Consequences and Economic Impact

The macroeconomic consequences included prolonged high inflation rates, episodes of double-digit consumer price inflation in countries like United Kingdom and Italy, rising real interest rates during disinflation, and elevated unemployment linked to recessions in 1974–1975 and 1980–1982 that affected regional labor markets in Rust Belt areas and industrial sectors such as automotive and steel centered in cities like Detroit and Manchester. Financial sector outcomes involved increased volatility in bond markets, credit crunches, and the emergence of new monetary policy frameworks culminating in inflation-targeting regimes later adopted by central banks like the Bank of England and the Reserve Bank of New Zealand. Long-run productivity impacts were debated in relation to structural shifts toward services sector economies and globalization pressures associated with firms competing in markets opened by trade liberalization initiatives such as the General Agreement on Tariffs and Trade.

Political and Social Effects

Politically, the crisis eroded confidence in incumbent leaders and facilitated the rise of political figures advocating market-based reforms, including Ronald Reagan in the United States and Margaret Thatcher in the United Kingdom, while contributing to policy realignments in continental governments led by Helmut Kohl and Giovanni Spadolini. Social effects included strained labor relations, diminished real wages for working-class constituencies, increased income inequality analyzed by researchers following Simon Kuznets and later Thomas Piketty frameworks, and welfare-state retrenchment debates in parliaments such as the United Kingdom Parliament and the United States Congress. Urban unrest and electoral shifts in municipalities like Belfast, Liverpool, and Los Angeles reflected interplay between economic stagnation and political polarization.

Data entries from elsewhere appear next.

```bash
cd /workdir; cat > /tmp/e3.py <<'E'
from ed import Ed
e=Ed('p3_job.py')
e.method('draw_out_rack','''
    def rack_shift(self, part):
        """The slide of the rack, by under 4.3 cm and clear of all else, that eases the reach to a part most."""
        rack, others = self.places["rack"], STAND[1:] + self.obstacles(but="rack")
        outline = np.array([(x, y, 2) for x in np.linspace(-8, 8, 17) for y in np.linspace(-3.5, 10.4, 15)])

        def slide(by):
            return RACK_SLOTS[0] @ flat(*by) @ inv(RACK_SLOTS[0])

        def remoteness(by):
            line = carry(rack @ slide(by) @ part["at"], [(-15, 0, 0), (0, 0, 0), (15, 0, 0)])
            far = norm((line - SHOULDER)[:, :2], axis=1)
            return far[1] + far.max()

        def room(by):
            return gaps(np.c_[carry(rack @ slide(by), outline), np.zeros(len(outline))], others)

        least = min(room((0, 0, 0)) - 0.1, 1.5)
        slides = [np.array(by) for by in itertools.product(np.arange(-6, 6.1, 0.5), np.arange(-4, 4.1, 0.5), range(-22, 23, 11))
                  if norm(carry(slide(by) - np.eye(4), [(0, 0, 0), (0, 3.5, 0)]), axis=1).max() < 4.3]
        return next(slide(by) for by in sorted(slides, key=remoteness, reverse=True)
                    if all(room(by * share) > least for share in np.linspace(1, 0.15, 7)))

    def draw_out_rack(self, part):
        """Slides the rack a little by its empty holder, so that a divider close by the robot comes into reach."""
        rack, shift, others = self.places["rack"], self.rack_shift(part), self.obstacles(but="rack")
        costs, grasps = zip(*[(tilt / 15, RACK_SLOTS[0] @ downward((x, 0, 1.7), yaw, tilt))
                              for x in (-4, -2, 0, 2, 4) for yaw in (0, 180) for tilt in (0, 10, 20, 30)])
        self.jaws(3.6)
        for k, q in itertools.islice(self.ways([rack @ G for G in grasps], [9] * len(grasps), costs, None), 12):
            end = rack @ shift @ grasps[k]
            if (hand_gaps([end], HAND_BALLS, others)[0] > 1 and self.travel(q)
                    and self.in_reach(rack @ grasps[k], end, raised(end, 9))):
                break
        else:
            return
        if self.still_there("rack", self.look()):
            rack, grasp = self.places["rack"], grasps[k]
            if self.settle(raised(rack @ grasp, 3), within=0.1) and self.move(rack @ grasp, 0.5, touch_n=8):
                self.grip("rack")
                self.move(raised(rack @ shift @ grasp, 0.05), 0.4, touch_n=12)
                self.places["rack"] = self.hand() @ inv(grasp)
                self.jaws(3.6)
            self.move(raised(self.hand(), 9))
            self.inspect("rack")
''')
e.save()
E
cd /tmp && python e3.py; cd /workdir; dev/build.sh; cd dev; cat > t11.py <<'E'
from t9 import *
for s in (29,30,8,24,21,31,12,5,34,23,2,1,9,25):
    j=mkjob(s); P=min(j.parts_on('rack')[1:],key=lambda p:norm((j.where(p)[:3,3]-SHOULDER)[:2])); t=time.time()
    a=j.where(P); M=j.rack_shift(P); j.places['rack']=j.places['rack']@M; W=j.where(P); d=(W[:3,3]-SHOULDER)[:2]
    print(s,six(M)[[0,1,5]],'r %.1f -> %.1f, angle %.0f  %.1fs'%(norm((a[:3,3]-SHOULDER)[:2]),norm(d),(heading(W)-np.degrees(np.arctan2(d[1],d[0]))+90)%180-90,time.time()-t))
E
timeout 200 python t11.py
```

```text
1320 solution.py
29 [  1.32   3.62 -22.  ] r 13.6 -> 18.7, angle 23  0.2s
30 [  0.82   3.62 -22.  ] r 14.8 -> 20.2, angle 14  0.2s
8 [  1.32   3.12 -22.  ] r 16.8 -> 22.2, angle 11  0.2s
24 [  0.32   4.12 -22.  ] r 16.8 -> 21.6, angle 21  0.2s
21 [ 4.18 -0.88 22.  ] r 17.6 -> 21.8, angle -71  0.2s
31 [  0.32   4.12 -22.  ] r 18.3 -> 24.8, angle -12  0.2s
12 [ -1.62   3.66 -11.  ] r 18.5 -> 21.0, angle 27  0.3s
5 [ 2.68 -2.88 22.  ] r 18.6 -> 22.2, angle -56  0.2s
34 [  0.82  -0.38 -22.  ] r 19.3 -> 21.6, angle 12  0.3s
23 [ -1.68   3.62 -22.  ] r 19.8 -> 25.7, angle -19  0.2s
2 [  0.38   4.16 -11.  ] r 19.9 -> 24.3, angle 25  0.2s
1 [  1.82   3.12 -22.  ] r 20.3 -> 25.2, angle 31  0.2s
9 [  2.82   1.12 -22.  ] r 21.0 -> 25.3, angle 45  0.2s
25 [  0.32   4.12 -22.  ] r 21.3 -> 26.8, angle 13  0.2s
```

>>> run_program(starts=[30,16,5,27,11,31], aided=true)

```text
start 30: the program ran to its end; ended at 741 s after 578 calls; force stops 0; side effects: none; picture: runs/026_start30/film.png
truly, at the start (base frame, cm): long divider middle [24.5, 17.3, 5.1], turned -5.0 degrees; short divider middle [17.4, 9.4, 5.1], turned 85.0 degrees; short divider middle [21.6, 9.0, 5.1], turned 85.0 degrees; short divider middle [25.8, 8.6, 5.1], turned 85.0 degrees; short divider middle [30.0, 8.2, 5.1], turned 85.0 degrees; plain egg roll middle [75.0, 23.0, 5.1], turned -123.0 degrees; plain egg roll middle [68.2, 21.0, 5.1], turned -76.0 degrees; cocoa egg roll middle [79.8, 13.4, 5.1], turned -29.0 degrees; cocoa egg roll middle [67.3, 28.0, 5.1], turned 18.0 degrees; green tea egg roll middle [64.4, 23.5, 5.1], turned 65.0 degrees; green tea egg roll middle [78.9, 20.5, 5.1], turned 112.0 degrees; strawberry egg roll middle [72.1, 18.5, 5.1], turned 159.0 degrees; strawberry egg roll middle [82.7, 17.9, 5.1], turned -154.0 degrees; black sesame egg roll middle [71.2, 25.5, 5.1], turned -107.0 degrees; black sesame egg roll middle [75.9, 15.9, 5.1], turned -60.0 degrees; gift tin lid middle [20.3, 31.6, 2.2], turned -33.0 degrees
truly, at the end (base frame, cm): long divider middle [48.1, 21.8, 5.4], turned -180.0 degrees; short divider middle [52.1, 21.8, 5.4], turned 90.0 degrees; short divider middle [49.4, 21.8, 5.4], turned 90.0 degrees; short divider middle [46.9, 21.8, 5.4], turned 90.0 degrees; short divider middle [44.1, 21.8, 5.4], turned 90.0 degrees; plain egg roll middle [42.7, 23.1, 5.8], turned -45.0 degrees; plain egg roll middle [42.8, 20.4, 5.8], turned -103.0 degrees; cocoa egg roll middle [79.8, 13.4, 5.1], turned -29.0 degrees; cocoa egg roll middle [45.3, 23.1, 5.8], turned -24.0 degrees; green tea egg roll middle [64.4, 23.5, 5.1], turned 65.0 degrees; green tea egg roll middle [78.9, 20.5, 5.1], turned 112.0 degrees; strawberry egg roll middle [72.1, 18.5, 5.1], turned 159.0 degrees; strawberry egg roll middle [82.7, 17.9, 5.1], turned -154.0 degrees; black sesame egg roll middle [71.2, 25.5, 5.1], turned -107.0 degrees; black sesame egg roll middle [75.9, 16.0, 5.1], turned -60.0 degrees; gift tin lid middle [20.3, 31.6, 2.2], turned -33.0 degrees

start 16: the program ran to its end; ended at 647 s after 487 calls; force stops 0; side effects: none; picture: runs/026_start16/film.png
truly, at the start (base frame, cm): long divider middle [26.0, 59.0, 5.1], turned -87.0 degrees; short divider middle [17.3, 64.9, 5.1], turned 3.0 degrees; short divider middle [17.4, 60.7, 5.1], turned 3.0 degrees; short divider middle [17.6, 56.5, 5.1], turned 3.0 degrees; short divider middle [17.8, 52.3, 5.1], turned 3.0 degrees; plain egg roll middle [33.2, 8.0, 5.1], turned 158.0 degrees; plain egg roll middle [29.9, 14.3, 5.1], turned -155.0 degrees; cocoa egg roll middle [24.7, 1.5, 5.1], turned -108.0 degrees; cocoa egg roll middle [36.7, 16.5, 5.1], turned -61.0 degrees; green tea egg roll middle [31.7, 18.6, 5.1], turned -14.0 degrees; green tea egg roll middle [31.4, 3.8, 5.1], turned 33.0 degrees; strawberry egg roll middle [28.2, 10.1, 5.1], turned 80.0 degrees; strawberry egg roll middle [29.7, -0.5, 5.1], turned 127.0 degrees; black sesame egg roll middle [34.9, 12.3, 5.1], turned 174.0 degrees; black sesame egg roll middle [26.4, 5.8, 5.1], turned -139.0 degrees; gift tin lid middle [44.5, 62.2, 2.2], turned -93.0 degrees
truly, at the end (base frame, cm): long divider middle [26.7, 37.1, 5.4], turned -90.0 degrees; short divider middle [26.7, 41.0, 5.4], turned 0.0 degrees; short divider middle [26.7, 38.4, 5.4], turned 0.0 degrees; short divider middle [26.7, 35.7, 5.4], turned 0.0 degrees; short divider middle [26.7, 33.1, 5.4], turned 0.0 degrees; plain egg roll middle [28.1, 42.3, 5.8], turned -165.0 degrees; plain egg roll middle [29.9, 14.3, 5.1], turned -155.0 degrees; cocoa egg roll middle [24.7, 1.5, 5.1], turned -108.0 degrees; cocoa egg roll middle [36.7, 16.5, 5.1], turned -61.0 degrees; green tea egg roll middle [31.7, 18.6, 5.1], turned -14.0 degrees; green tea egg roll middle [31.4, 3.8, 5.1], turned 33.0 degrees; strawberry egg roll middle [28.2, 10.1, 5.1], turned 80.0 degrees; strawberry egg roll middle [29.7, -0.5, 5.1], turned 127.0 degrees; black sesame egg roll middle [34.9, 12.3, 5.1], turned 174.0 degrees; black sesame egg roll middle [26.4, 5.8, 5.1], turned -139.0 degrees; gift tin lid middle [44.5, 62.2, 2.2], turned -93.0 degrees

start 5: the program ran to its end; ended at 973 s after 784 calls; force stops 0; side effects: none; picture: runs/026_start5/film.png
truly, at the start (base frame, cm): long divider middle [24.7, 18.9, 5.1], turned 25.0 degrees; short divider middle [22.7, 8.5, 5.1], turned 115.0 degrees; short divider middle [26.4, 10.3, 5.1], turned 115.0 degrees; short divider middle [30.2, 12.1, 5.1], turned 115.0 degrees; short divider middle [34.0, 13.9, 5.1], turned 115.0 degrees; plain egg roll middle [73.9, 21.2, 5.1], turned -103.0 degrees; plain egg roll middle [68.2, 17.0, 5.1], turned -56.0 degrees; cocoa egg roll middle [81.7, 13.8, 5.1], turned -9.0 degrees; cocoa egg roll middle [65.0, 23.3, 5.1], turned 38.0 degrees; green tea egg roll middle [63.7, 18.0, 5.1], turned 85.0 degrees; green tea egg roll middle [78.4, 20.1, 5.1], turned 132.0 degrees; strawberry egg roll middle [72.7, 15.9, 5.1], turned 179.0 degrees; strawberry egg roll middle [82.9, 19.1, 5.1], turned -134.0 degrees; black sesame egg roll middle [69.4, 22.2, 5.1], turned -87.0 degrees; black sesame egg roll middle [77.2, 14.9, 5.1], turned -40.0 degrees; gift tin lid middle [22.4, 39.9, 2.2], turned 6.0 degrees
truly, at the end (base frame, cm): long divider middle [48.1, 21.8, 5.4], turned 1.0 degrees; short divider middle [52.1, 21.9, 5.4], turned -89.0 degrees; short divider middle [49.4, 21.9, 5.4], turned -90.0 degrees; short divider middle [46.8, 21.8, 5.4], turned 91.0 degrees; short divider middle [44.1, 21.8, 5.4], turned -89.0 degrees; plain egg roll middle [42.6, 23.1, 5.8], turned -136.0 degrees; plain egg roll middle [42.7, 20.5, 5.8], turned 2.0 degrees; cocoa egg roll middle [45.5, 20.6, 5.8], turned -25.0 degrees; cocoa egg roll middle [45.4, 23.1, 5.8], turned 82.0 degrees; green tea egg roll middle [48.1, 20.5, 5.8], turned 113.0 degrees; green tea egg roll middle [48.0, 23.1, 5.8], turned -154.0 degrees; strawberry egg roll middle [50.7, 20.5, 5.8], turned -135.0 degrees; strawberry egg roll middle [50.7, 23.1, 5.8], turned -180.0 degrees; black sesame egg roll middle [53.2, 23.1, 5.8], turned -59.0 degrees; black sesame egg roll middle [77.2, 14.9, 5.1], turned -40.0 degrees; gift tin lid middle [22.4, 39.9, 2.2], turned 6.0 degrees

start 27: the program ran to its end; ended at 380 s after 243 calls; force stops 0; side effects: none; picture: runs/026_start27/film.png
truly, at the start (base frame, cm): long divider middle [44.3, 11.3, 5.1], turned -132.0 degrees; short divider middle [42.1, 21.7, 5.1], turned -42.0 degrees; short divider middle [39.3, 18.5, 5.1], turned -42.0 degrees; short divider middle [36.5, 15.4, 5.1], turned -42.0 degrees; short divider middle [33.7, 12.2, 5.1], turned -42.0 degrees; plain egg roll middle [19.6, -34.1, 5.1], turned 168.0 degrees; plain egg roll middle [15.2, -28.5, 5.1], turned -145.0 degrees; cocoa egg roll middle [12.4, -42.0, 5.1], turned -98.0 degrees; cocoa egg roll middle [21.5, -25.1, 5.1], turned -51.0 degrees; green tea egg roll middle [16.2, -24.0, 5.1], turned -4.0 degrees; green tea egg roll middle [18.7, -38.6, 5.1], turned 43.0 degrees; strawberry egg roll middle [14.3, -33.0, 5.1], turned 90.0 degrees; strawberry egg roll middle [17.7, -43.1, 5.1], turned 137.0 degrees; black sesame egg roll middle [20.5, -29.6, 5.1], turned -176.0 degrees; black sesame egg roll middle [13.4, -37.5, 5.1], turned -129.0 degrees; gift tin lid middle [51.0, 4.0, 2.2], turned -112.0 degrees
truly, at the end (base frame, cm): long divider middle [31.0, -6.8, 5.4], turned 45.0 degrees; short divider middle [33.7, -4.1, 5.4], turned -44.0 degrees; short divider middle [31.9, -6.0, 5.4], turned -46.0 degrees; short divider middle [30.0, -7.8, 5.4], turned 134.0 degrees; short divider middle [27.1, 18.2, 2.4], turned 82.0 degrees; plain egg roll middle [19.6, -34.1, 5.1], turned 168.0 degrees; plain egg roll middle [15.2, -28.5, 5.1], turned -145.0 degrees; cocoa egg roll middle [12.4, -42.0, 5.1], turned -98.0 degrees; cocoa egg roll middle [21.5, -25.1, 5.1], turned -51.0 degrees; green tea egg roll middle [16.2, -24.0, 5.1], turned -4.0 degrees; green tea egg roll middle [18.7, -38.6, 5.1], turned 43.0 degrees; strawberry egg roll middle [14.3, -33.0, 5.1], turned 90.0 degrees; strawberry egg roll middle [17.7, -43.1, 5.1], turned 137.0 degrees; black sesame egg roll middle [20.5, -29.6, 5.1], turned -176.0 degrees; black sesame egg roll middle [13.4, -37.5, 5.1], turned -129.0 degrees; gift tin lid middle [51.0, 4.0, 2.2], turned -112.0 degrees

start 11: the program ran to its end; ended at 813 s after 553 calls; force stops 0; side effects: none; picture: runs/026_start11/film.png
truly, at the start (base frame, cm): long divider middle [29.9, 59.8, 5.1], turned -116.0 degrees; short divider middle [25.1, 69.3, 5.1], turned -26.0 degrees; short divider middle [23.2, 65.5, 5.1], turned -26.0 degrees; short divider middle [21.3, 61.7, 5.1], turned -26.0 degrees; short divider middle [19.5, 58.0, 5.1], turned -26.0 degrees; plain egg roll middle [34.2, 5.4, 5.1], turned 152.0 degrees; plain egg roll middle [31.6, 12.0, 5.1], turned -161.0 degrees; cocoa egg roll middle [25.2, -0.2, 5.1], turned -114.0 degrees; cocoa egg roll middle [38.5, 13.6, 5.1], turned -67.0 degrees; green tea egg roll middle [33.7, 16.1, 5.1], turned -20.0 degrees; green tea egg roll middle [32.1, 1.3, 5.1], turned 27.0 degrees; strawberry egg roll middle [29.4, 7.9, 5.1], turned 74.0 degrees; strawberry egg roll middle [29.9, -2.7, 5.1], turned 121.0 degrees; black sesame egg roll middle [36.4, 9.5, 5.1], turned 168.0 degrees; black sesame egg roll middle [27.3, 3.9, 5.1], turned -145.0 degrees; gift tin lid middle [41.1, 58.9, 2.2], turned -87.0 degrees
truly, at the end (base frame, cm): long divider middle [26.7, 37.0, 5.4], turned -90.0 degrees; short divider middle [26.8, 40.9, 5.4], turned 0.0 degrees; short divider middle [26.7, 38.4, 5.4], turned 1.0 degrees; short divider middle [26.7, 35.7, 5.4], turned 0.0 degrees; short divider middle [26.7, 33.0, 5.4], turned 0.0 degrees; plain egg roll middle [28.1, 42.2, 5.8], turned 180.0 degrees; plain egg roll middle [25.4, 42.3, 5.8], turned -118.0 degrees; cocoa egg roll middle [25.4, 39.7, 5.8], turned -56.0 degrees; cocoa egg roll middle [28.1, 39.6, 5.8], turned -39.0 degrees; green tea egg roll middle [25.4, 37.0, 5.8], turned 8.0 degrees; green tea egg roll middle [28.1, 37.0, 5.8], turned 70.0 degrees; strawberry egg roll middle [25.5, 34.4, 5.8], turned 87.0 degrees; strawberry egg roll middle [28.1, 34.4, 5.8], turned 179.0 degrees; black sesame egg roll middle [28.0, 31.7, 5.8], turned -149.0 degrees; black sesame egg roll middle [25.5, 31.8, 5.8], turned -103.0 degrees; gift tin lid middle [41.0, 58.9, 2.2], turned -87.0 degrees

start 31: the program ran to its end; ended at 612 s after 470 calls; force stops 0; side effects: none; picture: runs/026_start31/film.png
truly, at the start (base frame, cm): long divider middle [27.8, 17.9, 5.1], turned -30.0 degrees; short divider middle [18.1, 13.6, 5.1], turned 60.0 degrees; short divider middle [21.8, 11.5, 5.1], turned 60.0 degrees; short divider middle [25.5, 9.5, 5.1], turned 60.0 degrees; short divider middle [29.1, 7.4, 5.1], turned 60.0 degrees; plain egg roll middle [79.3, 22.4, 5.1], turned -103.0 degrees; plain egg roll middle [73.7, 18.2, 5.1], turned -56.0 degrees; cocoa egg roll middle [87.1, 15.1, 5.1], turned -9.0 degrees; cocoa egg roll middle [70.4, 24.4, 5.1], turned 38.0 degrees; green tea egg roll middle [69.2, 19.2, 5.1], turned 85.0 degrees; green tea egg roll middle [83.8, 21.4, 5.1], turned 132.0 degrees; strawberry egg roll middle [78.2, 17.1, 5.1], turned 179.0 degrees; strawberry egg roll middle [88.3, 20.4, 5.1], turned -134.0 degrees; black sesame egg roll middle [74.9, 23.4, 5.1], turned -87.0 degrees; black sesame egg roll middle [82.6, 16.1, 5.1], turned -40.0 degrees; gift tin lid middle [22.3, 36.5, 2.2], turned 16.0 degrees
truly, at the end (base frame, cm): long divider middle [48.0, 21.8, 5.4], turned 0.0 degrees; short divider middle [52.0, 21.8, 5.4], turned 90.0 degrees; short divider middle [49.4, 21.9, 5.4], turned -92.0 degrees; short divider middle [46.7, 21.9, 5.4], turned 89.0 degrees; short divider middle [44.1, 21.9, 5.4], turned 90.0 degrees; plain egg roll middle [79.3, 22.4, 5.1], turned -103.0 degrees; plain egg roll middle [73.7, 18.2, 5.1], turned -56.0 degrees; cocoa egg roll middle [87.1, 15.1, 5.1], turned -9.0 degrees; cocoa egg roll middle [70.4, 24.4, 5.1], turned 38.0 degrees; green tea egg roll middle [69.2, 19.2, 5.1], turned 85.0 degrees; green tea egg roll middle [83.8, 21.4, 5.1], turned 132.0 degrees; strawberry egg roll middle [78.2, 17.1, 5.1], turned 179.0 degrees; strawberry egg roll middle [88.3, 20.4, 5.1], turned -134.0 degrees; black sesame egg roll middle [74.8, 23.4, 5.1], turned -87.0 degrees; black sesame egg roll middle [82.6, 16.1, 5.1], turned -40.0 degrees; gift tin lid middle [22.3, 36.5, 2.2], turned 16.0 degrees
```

Historiography and Academic Debates

Scholarly debates pivot on causal primacy: monetarists favor interpretations emphasizing money-supply growth advanced by Milton Friedman and empirical work by Anna Schwartz, while Keynesian and structuralist scholars reference supply shocks and wage-setting institutions highlighted by analysts such as Nicholas Kaldor and Robert Solow. Institutionalists examine the role of central bank independence traced through histories of the Federal Reserve System and the Bundesbank, with comparative studies by historians of economic thought referencing schools associated with Chicago School and Cambridge School. Recent literature integrates political economy perspectives from authors like James A. Robinson and Acemoglu-affiliated research on institutions, and quantitative reassessments using datasets from the Organisation for Economic Co-operation and Development and the World Bank continue to refine estimates of output losses, distributional impacts, and the effectiveness of anti-inflationary strategies.